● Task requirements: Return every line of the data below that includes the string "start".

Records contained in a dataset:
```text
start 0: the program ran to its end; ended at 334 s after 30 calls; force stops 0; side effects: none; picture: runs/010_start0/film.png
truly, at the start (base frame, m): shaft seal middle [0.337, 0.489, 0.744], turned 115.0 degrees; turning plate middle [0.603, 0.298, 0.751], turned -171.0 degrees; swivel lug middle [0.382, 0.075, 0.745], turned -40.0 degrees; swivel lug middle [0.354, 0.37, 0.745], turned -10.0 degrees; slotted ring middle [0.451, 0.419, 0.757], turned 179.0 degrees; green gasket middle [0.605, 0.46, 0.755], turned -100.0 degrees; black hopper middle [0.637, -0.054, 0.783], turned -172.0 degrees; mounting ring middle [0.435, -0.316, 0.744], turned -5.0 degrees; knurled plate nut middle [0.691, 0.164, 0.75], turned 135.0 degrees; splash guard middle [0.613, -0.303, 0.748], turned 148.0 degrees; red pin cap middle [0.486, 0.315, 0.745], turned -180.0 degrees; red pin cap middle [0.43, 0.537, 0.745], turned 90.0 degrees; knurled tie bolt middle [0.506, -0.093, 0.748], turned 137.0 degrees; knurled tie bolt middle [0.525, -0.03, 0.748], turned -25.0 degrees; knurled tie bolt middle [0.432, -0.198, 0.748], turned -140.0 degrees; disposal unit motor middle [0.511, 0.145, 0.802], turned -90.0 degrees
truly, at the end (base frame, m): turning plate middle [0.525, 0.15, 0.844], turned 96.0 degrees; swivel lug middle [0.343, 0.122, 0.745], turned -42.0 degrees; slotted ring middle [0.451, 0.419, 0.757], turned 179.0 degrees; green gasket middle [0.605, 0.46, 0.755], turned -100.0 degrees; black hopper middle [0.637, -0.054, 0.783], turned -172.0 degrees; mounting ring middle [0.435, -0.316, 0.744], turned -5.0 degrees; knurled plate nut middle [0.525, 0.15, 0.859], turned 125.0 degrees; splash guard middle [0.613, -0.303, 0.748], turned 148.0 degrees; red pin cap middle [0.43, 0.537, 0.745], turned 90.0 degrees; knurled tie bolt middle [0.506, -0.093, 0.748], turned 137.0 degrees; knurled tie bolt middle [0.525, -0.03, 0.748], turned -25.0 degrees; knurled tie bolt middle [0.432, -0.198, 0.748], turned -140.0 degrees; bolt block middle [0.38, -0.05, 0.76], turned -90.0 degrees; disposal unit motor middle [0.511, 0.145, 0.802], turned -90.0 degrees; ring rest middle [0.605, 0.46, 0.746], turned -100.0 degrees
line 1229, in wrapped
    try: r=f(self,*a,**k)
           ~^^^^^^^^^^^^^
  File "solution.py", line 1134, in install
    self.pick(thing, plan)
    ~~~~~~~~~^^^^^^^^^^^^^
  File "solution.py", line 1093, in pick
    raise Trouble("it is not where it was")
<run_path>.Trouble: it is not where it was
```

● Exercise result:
start 0: the program ran to its end; ended at 334 s after 30 calls; force stops 0; side effects: none; picture: runs/010_start0/film.png
truly, at the start (base frame, m): shaft seal middle [0.337, 0.489, 0.744], turned 115.0 degrees; turning plate middle [0.603, 0.298, 0.751], turned -171.0 degrees; swivel lug middle [0.382, 0.075, 0.745], turned -40.0 degrees; swivel lug middle [0.354, 0.37, 0.745], turned -10.0 degrees; slotted ring middle [0.451, 0.419, 0.757], turned 179.0 degrees; green gasket middle [0.605, 0.46, 0.755], turned -100.0 degrees; black hopper middle [0.637, -0.054, 0.783], turned -172.0 degrees; mounting ring middle [0.435, -0.316, 0.744], turned -5.0 degrees; knurled plate nut middle [0.691, 0.164, 0.75], turned 135.0 degrees; splash guard middle [0.613, -0.303, 0.748], turned 148.0 degrees; red pin cap middle [0.486, 0.315, 0.745], turned -180.0 degrees; red pin cap middle [0.43, 0.537, 0.745], turned 90.0 degrees; knurled tie bolt middle [0.506, -0.093, 0.748], turned 137.0 degrees; knurled tie bolt middle [0.525, -0.03, 0.748], turned -25.0 degrees; knurled tie bolt middle [0.432, -0.198, 0.748], turned -140.0 degrees; disposal unit motor middle [0.511, 0.145, 0.802], turned -90.0 degrees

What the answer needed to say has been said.